CIDADES
Em família ferroviária de SP, mãe dirige trens enquanto a filha controla os trilhos

Colocadas lado a lado, ninguém diz que são mãe e filha, seus tipos físicos são diferentes. Mas estão inevitavelmente ligadas pelo sangue, pelo afeto e pelos trilhos: a mãe é maquinista e a filha controla o tráfego de trens em São Paulo e Região Metropolitana.
Ivanilda Almeida de Souza, 49 anos, “pilota” composições da Companhia Paulista de Trens Metropolitanos (CPTM); a filha, Isabelle Souza Pereira, 26 anos, é supervisora do Centro de Controle Operacional (CCO) das linhas 8-Diamante e 9-Esmeralda.

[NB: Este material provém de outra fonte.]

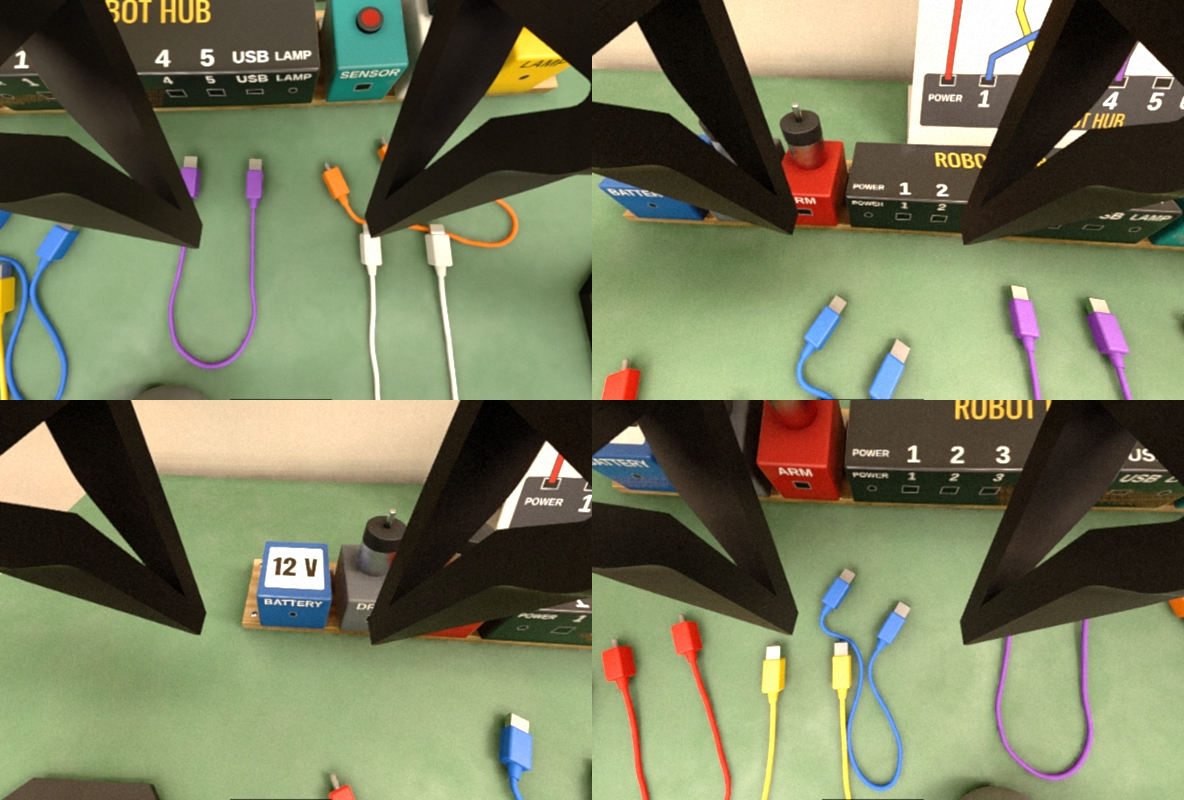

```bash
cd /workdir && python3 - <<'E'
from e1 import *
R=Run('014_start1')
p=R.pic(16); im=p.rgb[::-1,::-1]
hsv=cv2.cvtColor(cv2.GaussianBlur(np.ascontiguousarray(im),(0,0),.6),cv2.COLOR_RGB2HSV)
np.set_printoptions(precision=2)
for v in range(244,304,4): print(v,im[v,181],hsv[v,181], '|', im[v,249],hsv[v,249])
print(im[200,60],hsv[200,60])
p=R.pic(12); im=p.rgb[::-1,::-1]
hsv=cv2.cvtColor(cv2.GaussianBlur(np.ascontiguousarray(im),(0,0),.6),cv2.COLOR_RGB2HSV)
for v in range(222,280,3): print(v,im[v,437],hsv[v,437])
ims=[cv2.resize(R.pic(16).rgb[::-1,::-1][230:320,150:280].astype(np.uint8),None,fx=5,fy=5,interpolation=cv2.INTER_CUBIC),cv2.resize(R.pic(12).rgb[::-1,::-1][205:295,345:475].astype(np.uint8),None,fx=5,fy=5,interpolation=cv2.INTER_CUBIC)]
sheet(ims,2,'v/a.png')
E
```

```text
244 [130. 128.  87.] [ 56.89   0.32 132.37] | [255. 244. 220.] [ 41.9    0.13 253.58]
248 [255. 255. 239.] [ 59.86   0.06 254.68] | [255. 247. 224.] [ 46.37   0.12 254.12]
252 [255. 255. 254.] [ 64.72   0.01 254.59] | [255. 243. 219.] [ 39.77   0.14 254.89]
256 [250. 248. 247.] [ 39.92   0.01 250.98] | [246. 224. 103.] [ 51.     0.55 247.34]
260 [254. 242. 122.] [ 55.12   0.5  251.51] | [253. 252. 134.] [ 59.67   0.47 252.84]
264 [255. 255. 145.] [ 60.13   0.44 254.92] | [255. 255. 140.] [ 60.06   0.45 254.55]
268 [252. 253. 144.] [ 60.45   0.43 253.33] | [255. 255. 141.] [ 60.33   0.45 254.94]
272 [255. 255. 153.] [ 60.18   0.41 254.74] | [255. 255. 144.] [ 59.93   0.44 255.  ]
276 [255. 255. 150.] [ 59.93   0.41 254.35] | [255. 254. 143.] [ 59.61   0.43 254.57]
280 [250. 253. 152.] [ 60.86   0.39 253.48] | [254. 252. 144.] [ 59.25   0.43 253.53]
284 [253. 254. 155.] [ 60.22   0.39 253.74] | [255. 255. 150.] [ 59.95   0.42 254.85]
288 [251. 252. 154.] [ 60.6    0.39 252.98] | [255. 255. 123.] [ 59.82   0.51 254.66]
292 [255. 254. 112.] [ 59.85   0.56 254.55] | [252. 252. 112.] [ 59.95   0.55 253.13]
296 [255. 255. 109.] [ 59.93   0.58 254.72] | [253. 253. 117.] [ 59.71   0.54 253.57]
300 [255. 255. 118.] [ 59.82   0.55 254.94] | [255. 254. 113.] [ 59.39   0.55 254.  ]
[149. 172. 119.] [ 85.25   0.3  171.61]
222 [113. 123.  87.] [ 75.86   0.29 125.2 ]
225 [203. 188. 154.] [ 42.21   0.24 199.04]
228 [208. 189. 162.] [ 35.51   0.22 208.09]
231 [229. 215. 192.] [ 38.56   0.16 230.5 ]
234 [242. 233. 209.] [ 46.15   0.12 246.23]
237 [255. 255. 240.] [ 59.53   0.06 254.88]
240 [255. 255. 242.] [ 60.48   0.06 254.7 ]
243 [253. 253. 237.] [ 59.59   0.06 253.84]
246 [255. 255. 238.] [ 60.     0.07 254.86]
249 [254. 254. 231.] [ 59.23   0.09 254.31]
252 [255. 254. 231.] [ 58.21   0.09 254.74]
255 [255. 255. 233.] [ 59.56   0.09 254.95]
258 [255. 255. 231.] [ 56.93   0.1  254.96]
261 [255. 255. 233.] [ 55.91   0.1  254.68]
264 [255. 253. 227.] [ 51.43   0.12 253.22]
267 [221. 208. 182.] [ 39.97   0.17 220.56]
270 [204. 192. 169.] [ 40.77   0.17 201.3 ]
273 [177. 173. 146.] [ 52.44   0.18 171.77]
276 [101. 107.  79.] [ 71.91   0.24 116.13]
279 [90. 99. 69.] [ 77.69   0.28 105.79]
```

Ambas são pioneiras: a mãe, que entrou na CPTM passando em concurso para bilheteira, é uma das primeiras maquinistas da empresa, atua há 25 anos; a filha é a primeira mulher a supervisionar a operação de duas linhas responsáveis por transportar 1 milhão de pessoas por dia.
A mãe, caçula de oito filhos, nasceu e mora em Osasco, na divisa com Carapicuíba, cidades vizinhas de São Paulo. Teve seus perrengues e fez seus corres. Chegou a viver num barraco no Jardim Aliança. Mas foi à luta e, durante a entrevista, vai listando os dois cursos superiores e a pós-graduação. É quando a filha interrompe o depoimento da mãe pela primeira vez.
O poder feminino de “pilotar” um trem
“Ela não gosta de falar, mas é preciso pontuar: essa época foi muito difícil. No concurso do metrô, ela teve que escolher entre pagar a inscrição e comprar outras coisas. Teve força de vontade em arriscar, querendo evoluir. Abriu mão de algo para galgar novos espaços”, relata a filha.
Concursada, a vida da mãe começou a mudar. O casal de filhos foi para uma boa escola conveniada, logo Nilda fez concurso interno, passou a maquinista e saiu da favela. “Como eu sempre trabalhei por escala, ia trabalhar de madrugada deixando criança com três meses. Graças a Deus, contei com uma rede de apoio com mãe, irmãs.”
Em 2018, fica sabendo de oportunidade em concurso para maquinista e avisa a filha, que passa na seletiva. Agora, as duas dirigiam trens. Isabelle passou a vivenciar sensações conhecidas da mãe, como “quando nasce o sol e você está levando aquele monte de gente que vai para a escola, para o trabalho, ajudando a construir a cidade. Eu me sinto muito poderosa”.
A filha vai na mesma linha. “É um poder incrível. O importante é a representatividade: éramos seis maquinistas entre mais de duzentos condutores. Eu era a mais nova, tinha 19 anos. Eles me chamavam de neném. No Uber, perguntavam se eu era estagiária, eu respondia que não, era maquinista. As pessoas não acreditavam”.
“Nilda, sua filha está falando no rádio”
Nos dez meses em que Isabelle atuou como maquinista, ouvia pelo rádio as conversas dos controladores e ficava fascinada. “Sou uma pessoa muito analítica e imaginava como era incrível controlar tudo aquilo, os trens, as pessoas, a manutenção, os seguranças”.
Não deu outra: foi para o Centro de Controle Operacional (CCO), inicialmente no controle de tráfego. Adorou aquela sala com gente usando fone de ouvido, monitorando dezenas de telas, às voltas com gráficos e sinais coloridos da operação. Isabella passou a falar pelo rádio, enquanto a mãe ouvia do trem.
A relação direta no trabalho durou pouco. Mas isso, claro, não as afastou, até porque moram juntas até hoje. E juntas irão, com outros familiares, fazer um churrasco de Dia das Mães no parque Cemucam, localizado na rodovia Raposo Tavares, que sempre frequentaram – quando criança, a mãe ia a pé de Carapicuíba até lá.
Dia das Mães no parque
O único momento em que a filha chora e a mãe segura a emoção é quando lembram que, pela primeira vez, passarão o Dia das Mães sem a avó, falecida recentemente. Mas essa tristeza é um sentimento natural, e elas logo retomam a entrevista.
A mãe deve se aposentar em breve. A filha, que faz faculdade de programação de computadores, quer seguir adiante. Os degraus superiores da carreira estão na ponta da língua de Isabelle. Mesmo que dona Nilda se aposente enquanto a filha avança, continuarão juntas no corre social.
Dona Nilda é envolvida em projetos, sobretudo de combate à violência contra mulheres. “Desde a primeira vez que ouvi uma mulher e ela me contou que só precisava de alguém para falar, percebi que era um caminho para mim. É muito emocionante, gratificante poder ajudar”. A filha acompanha a mãe em mais esta trilha. Ou seria trilho?